Une situation qui contraint l'amiral Rogel à miser sur son partenaire britannique. Un véritable révolution vu l'histoire des deux marines. "Il faut aider nos amis britanniques, qui sont aussi confrontés à des réductions temporaire de capacité (RTC) à s'en doter d'un à l'horizon 2020, dans le cadre de la coopération que nous avons lancée avec eux, a-t-il expliqué aux députés. Il convient que l'Europe dispose d'une capacité de porte-avions permanente". Le 25 juillet 2007, le Premier ministre britannique, Gordon Brown, avait annoncé sa décision de faire construire deux porte-avions, en remplacement des trois porte-aéronefs en activité jusqu'en 2011 au sein de la Royal Navy. Ces bâtiments de la Classe Queen Elisabeth devaient être achevés entre 2018 et 2020 au plus tôt et porteront les noms de HMS Queen Elisabeth et HMS Prince of Wales. Ils seront finalement terminés après 2020.

Et le chef d'état-major de la Marine de rappeler que "l'opération Harmattan en Libye a montré la confiance opérationnelle que nous partagions avec eux, ce à quoi les accords de Lancaster House et les initiatives lancées dans le cadre du partenariat franco-britannique ont largement contribué". Même si les Britanniques n'ont pas les mêmes avions que la France. "Cela aurait été un rêve que nous ayons les mêmes avions mais le Royaume-Uni n'a pas fait ce choix. Ayons donc au moins un groupe aéronaval européen en permanence à la mer ! Si les Britanniques renonçaient à leur porte-avions, nous nous retrouverions seuls à disposer de cette capacité en Europe, avec une réduction temporaire de capacité, qui ne sera plus temporaire !"

Une marine crédible jusqu'à quand ?

Les deux marines britannique et française souffrent actuellement des choix budgétaires, qui pèsent sur leur capacité opérationnelle. " Notre marine est crédible sur le plan international : elle est, comme la Royal Navy, l'une des rares marines de premier rang en Europe", a fait valoir l'amiral Rogel.
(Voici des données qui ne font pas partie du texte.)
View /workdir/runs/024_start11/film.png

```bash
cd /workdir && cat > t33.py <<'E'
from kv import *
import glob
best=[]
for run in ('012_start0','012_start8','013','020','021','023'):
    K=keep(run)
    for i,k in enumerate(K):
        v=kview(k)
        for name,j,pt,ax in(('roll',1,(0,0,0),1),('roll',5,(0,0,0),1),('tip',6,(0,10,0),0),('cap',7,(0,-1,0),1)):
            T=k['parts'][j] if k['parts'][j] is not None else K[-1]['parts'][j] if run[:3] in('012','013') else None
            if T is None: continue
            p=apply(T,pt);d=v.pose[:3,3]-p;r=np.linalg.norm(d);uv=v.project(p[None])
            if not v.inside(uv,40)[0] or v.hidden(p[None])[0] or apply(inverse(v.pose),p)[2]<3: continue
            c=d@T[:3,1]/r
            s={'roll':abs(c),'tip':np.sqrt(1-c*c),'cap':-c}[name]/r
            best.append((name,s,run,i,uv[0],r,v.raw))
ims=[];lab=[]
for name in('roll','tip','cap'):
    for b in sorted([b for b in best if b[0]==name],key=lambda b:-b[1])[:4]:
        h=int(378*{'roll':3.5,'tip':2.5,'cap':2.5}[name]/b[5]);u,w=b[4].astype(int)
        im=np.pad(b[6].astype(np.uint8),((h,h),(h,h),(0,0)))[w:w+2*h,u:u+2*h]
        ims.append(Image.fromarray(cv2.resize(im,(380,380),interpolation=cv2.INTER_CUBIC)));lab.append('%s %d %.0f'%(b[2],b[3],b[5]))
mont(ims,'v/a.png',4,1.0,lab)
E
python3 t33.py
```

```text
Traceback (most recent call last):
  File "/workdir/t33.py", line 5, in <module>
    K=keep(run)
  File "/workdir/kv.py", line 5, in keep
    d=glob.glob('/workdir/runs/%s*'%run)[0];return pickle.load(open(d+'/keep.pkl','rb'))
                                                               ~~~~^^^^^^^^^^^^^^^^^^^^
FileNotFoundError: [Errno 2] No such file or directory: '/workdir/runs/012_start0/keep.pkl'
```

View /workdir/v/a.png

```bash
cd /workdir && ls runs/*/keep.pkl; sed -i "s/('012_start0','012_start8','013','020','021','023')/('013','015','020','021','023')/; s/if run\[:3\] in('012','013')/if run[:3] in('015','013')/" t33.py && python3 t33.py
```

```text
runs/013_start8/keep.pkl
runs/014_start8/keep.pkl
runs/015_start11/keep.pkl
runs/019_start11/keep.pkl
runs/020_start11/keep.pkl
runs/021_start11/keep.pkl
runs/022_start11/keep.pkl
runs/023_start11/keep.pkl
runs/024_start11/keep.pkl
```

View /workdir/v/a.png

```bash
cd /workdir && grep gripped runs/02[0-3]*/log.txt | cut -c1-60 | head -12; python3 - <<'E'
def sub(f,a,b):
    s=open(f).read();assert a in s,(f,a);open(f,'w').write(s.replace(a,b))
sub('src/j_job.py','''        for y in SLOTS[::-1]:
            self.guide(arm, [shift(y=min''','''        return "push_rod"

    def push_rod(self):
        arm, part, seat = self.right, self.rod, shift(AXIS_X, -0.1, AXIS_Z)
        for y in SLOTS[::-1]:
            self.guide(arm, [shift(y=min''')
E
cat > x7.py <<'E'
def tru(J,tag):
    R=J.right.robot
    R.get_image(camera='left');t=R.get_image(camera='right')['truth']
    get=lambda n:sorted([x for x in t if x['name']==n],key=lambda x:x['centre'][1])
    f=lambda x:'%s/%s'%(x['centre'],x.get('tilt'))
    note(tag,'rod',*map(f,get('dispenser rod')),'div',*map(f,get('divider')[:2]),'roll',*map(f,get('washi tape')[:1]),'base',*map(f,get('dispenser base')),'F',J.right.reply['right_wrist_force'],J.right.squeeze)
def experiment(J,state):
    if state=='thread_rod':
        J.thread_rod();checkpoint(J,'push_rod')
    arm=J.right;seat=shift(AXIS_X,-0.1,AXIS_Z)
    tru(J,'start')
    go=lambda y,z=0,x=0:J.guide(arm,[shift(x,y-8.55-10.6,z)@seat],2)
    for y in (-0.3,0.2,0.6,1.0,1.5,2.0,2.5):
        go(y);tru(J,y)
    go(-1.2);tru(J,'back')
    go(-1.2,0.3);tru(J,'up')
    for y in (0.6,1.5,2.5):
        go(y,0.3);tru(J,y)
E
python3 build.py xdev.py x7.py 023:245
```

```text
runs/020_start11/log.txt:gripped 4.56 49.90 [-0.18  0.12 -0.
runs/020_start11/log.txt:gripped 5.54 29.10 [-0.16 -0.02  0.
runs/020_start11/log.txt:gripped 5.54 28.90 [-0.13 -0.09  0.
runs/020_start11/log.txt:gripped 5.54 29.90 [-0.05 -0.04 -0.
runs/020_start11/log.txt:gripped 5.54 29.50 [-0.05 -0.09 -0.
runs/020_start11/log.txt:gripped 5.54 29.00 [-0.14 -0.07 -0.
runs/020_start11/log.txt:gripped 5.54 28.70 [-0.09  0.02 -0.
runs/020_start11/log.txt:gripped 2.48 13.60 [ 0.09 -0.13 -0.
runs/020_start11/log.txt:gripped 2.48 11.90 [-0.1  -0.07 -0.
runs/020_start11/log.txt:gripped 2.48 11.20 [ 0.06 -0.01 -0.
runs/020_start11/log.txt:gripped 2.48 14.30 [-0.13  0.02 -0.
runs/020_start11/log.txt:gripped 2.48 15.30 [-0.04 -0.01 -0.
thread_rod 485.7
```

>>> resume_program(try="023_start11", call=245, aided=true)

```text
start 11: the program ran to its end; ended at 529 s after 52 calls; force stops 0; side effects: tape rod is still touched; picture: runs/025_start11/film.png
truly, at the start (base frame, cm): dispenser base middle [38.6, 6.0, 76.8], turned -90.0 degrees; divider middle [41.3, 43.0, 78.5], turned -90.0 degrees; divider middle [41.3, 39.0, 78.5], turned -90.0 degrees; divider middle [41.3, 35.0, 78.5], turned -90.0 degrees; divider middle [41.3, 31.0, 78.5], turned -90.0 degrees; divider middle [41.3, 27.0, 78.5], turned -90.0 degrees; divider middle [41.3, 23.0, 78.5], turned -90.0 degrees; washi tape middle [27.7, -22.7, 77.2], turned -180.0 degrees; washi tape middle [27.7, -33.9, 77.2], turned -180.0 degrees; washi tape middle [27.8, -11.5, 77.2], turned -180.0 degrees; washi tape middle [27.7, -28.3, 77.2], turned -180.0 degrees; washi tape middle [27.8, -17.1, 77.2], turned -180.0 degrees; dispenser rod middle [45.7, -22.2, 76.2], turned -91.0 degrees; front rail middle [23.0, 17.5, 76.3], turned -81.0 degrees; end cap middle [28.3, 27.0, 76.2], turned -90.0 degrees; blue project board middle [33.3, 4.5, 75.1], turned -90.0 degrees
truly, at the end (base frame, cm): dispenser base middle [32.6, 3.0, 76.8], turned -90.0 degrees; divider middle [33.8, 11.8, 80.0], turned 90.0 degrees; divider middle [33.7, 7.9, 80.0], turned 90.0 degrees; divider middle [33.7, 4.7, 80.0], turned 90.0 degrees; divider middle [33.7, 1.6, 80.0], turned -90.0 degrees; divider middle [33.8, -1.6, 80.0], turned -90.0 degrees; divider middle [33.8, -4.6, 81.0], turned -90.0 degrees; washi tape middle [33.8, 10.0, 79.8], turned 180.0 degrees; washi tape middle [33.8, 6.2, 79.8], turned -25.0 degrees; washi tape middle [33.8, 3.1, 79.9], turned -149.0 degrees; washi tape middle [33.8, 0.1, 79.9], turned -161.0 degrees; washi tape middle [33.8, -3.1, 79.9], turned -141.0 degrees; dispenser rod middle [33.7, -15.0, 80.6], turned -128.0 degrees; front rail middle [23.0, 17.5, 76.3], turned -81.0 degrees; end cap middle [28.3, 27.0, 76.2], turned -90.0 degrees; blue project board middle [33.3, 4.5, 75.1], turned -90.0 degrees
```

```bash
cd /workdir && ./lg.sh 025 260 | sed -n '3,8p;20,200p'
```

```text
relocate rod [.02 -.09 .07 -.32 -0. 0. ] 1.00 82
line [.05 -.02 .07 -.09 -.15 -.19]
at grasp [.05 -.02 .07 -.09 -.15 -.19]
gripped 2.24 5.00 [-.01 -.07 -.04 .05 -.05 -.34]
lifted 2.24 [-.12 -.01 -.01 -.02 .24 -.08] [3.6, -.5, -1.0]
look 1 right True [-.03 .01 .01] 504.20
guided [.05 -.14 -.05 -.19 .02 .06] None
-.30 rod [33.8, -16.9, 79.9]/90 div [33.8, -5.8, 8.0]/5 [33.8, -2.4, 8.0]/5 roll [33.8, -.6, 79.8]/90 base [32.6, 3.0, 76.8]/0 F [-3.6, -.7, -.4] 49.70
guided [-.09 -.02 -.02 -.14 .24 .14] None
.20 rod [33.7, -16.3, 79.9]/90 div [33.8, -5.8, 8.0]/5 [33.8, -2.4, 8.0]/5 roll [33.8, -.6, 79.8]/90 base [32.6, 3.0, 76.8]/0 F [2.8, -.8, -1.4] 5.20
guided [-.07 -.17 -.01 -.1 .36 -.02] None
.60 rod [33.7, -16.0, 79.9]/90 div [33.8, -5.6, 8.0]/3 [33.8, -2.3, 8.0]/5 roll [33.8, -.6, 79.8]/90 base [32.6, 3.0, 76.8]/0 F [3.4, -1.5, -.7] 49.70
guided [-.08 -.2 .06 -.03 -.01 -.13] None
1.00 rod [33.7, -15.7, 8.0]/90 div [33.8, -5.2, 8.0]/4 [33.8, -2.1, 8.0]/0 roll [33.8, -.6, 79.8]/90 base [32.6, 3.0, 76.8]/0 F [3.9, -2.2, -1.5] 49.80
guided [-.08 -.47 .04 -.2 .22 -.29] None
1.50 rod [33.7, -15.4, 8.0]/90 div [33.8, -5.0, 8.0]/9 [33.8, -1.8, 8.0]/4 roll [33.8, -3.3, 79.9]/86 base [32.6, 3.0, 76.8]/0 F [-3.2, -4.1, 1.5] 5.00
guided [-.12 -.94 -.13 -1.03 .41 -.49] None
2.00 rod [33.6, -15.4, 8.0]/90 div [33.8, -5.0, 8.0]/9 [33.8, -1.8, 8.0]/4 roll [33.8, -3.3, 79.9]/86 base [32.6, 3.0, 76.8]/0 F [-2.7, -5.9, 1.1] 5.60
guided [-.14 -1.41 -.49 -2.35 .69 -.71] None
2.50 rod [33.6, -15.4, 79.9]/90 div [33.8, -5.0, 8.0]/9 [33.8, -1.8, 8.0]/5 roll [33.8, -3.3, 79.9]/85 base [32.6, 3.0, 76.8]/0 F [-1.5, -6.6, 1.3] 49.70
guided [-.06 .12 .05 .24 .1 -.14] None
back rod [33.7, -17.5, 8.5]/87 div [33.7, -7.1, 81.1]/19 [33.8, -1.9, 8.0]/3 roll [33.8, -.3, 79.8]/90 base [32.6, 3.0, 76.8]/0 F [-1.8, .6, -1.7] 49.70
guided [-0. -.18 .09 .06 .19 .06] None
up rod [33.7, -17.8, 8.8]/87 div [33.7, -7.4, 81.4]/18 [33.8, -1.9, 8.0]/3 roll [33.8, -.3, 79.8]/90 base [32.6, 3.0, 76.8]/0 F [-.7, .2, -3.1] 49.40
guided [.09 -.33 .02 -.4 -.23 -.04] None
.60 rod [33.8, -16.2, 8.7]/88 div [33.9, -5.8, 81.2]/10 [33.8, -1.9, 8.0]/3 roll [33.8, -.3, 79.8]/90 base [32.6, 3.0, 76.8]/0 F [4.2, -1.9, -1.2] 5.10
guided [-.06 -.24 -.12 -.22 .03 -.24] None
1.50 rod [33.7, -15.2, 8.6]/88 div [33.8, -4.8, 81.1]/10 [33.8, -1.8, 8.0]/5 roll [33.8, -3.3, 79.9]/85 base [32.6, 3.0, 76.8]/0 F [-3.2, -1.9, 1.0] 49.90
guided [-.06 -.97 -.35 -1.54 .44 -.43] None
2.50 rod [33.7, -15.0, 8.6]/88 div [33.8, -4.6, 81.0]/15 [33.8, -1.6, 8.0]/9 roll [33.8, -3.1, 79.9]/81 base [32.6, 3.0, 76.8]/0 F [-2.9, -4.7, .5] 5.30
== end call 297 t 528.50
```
Et de souligner que la Royal Navy "n'a plus l'ensemble des capacités que nous avons, la Grande Bretagne ayant repoussé la construction de son porte-avions à 2020, n'ayant pas des BPC comme les nôtres et plus d'aviation de patrouille maritime". A l'heure actuelle, les Britanniques n'ont plus à leur disposition ni BPC, ni porte-avions, ni patrouille maritime.

Du coup, la France est "la dernière marine possédant l'ensemble des capacités et donc, en quelque sorte, capable de représenter la puissance navale de l'Europe. Il faut en avoir conscience", a affirmé l'amiral Rogel. Pour autant, la marine nationale souffre d'une "juste suffisance". Ce qui veut dire qu'elle ne peut "pas réaliser toutes les missions du contrat opérationnel (fixées par le Livre blanc de 2008, ndlr) en même temps". Lors de l'opération Harmattan, qui a mobilisé toutes les composantes de la marine, soit 27 bâtiments de combat déployés pendant six mois, le chef d'état-major a "dû faire des arbitrages et abandonner provisoirement certaines missions, notamment contre le narcotrafic ou l'immigration illégale - dans le cadre de l'opération européenne Frontex -, ou des missions de sûreté au profit de la FOST (Force océanique stratégique)", qui constitue la principale composante des forces nucléaires françaises (FNS).

Quelles solutions ?

La mutualisation ? Elle semble avoir des limites selon le chef d'état-major de la marine. « Je rappelle à cet égard que pour mutualiser, il faut avoir une valeur d'échange. Or nous avons des capacités navales que nous sommes seuls à maintenir en Europe, ce qui limite les possibilités en la matière. Par ailleurs, les enjeux maritimes recouvrent souvent des enjeux de souveraineté. Le jour où l'on abandonne certaines capacités, il faut être sûr qu'elles ne sont pas nécessaires pour ces missions souveraines". Ce que devra décider le livre blanc, qui doit déterminer la stratégie de la France en matière de défense... qui se fera essentiellement sous la contrainte budgétaire.